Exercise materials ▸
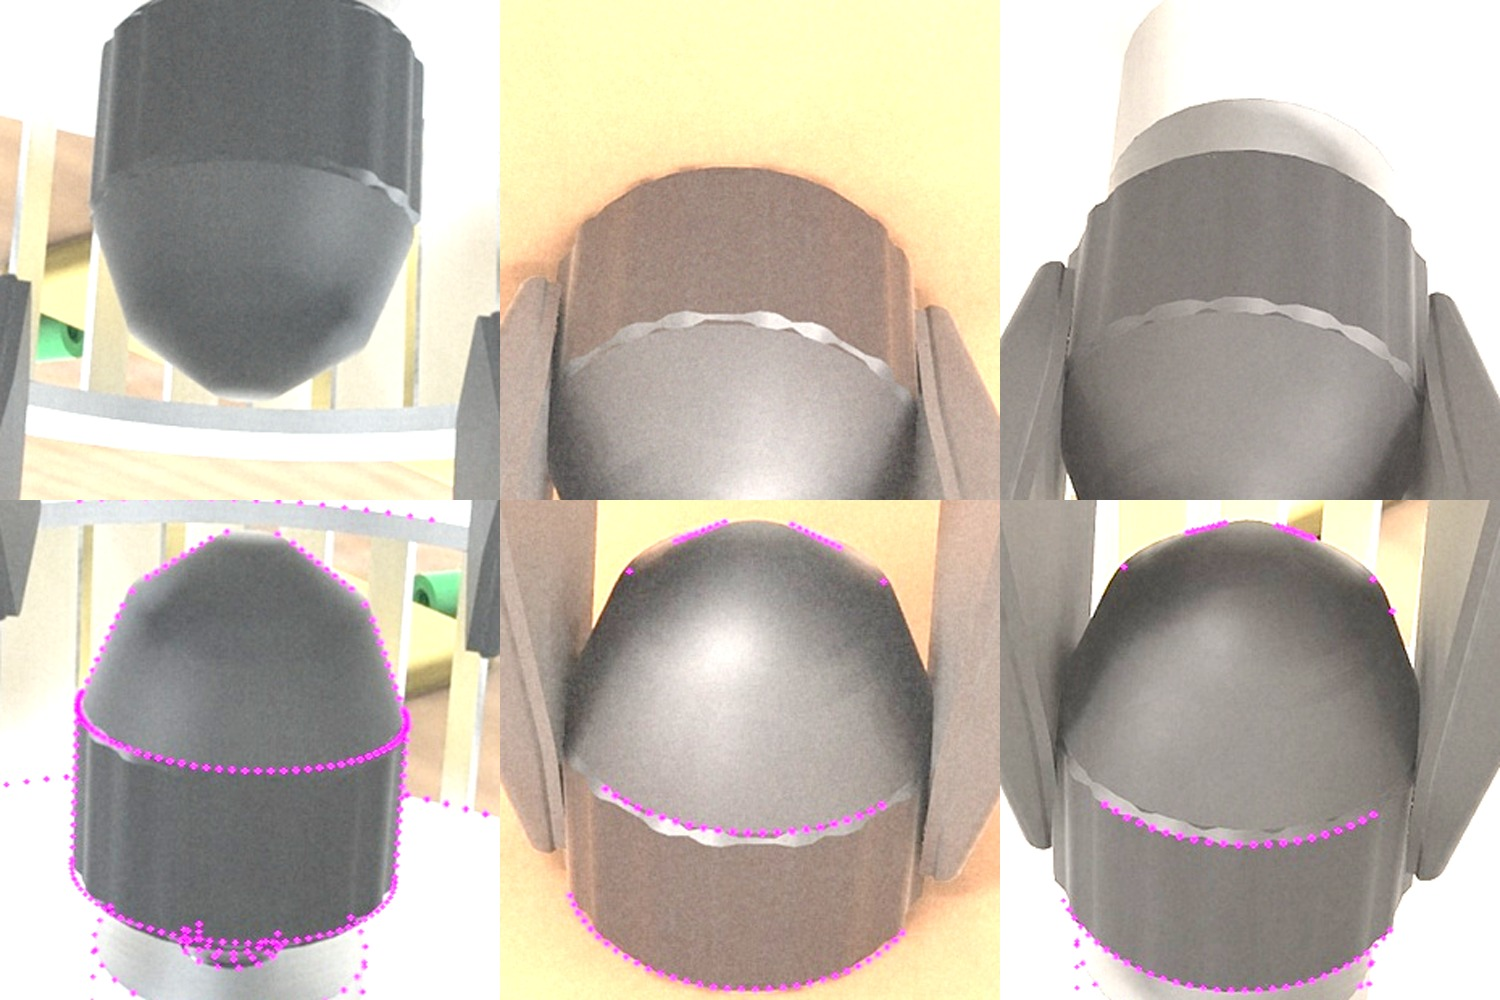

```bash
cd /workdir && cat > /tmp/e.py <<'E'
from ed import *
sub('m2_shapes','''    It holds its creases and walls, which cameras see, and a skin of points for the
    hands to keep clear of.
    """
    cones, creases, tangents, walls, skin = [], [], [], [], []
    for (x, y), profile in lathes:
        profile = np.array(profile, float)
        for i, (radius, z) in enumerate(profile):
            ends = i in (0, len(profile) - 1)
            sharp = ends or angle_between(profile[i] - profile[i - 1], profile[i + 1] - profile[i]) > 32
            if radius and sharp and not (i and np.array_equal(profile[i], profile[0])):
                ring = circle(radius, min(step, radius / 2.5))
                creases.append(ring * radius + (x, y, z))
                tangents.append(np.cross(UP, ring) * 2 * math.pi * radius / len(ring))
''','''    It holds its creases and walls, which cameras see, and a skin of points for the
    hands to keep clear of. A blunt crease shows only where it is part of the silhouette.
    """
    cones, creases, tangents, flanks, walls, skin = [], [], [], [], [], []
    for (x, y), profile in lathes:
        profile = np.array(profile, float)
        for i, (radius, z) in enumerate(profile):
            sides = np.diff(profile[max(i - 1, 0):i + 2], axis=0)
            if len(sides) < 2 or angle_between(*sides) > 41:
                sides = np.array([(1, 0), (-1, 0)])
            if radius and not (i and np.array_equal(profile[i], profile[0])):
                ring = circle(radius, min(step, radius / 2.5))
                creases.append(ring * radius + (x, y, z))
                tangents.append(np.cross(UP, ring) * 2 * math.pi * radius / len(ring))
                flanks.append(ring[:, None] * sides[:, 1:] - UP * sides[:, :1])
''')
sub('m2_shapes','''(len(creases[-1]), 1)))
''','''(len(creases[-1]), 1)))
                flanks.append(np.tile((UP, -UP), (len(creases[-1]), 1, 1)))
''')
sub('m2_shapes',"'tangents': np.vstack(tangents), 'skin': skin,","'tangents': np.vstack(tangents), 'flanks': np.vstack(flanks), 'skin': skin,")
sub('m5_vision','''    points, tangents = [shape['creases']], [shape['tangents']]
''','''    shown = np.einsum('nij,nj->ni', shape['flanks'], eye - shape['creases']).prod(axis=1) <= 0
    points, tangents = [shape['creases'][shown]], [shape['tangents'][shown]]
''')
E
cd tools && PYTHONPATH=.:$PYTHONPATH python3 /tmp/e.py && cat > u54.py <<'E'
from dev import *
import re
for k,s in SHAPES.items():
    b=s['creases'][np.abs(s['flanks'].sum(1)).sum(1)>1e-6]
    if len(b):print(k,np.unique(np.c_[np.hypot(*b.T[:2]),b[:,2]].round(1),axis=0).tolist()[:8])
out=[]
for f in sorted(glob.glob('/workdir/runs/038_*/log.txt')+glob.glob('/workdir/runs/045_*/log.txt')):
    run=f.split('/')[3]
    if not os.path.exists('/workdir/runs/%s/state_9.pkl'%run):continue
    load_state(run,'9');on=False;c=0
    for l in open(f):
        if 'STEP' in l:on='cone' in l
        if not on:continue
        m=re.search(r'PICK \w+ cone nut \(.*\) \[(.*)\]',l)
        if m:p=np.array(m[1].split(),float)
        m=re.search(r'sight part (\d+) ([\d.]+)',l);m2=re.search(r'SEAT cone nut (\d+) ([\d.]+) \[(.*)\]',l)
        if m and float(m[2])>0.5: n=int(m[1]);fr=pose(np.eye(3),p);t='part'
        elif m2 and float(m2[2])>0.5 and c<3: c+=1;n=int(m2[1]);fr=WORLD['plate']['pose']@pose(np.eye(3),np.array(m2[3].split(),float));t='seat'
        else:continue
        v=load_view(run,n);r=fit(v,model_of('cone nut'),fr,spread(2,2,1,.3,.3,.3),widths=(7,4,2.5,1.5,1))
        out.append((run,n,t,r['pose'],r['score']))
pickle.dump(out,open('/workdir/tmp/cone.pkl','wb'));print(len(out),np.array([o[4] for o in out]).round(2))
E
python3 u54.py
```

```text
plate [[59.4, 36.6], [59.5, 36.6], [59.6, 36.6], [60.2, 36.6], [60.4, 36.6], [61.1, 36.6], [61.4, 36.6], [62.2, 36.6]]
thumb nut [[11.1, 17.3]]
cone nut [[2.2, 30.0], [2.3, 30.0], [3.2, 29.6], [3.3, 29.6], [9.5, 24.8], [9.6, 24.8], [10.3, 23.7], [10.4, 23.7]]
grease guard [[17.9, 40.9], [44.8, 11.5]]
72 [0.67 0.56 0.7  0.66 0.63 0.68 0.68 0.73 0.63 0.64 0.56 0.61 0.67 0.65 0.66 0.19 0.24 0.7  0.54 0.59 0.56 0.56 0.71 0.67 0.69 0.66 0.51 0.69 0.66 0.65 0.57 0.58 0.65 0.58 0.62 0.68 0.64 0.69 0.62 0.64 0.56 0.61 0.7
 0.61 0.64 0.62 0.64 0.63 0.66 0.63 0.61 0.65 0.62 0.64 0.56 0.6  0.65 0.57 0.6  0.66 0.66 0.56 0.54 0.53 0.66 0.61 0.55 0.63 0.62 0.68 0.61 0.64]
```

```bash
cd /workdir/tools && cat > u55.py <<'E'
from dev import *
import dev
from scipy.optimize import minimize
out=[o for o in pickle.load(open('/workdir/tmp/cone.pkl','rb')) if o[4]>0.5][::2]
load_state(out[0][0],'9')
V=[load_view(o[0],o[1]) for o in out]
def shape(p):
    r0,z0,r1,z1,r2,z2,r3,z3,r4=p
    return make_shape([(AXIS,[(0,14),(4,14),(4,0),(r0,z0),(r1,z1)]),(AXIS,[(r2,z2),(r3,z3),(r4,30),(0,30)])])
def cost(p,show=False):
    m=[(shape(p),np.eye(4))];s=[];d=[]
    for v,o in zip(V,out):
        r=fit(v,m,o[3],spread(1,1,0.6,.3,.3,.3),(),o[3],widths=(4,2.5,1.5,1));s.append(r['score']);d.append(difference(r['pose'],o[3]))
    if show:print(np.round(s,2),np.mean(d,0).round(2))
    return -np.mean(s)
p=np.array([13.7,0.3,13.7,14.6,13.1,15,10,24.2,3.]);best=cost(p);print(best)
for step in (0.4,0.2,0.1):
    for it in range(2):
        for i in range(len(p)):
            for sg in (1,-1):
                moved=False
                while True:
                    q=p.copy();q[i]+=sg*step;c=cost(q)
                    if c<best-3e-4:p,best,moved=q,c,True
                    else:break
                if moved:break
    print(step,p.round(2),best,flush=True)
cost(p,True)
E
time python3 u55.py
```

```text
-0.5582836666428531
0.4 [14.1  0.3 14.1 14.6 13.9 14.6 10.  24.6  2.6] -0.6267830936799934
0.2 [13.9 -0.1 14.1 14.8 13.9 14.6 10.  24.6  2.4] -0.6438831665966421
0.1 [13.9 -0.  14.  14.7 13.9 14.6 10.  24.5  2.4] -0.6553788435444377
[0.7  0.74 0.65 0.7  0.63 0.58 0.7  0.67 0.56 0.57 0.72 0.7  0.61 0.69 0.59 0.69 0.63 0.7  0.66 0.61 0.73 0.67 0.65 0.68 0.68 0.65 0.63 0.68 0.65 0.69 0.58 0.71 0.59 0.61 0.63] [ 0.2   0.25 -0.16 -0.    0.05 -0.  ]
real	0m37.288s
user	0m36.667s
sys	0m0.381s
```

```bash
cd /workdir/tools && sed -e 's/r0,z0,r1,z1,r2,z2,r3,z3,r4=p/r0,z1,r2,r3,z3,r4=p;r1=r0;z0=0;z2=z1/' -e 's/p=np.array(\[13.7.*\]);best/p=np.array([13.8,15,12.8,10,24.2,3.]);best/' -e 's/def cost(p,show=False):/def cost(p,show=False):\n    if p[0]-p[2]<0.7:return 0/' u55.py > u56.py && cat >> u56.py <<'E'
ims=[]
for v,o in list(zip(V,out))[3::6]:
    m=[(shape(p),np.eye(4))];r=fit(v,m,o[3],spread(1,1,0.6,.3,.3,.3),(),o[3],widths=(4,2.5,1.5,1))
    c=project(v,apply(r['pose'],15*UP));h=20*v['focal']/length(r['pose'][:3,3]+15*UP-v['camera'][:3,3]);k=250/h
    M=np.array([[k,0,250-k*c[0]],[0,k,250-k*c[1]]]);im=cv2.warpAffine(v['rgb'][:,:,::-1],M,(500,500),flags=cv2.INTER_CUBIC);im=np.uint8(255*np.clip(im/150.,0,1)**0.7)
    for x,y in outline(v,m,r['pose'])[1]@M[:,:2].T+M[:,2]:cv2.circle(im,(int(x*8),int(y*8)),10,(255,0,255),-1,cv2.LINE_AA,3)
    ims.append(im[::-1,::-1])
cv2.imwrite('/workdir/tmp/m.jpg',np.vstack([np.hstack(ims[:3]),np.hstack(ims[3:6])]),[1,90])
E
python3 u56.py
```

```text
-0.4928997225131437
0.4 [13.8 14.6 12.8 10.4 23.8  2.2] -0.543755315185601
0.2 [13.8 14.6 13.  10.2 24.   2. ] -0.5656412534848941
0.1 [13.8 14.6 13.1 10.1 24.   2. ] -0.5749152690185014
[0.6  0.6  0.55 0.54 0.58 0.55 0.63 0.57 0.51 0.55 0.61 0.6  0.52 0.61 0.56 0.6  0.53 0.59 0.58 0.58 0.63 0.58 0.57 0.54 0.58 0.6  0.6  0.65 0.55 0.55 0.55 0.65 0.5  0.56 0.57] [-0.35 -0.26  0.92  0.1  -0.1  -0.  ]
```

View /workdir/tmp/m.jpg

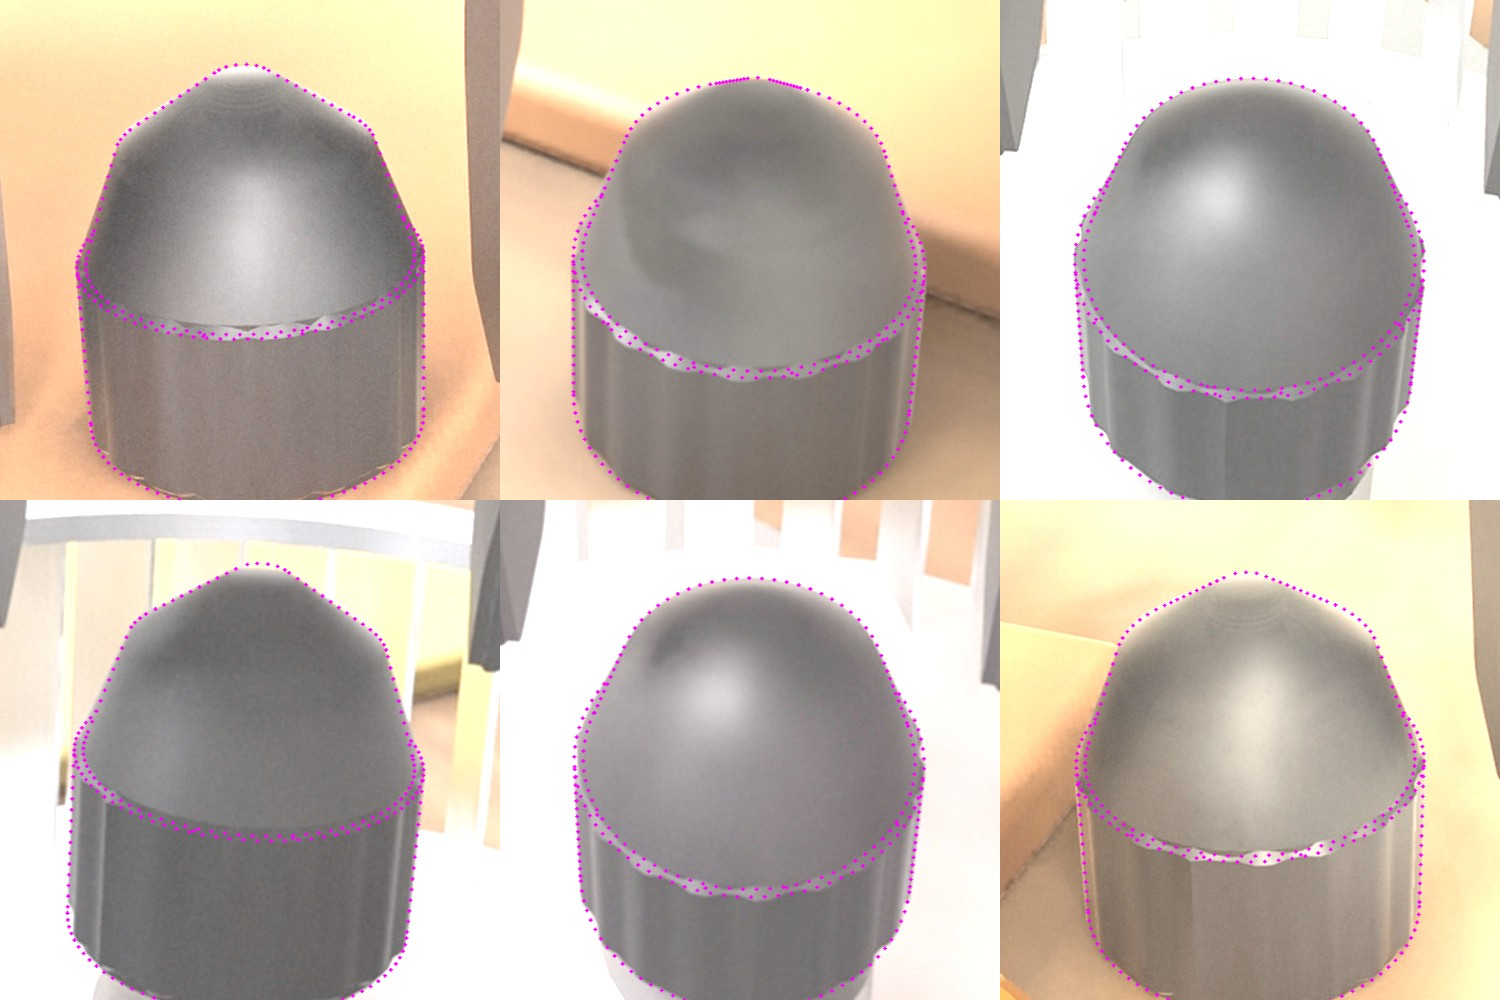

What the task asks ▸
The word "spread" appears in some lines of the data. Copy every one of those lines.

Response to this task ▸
        v=load_view(run,n);r=fit(v,model_of('cone nut'),fr,spread(2,2,1,.3,.3,.3),widths=(7,4,2.5,1.5,1))
        r=fit(v,m,o[3],spread(1,1,0.6,.3,.3,.3),(),o[3],widths=(4,2.5,1.5,1));s.append(r['score']);d.append(difference(r['pose'],o[3]))
    m=[(shape(p),np.eye(4))];r=fit(v,m,o[3],spread(1,1,0.6,.3,.3,.3),(),o[3],widths=(4,2.5,1.5,1))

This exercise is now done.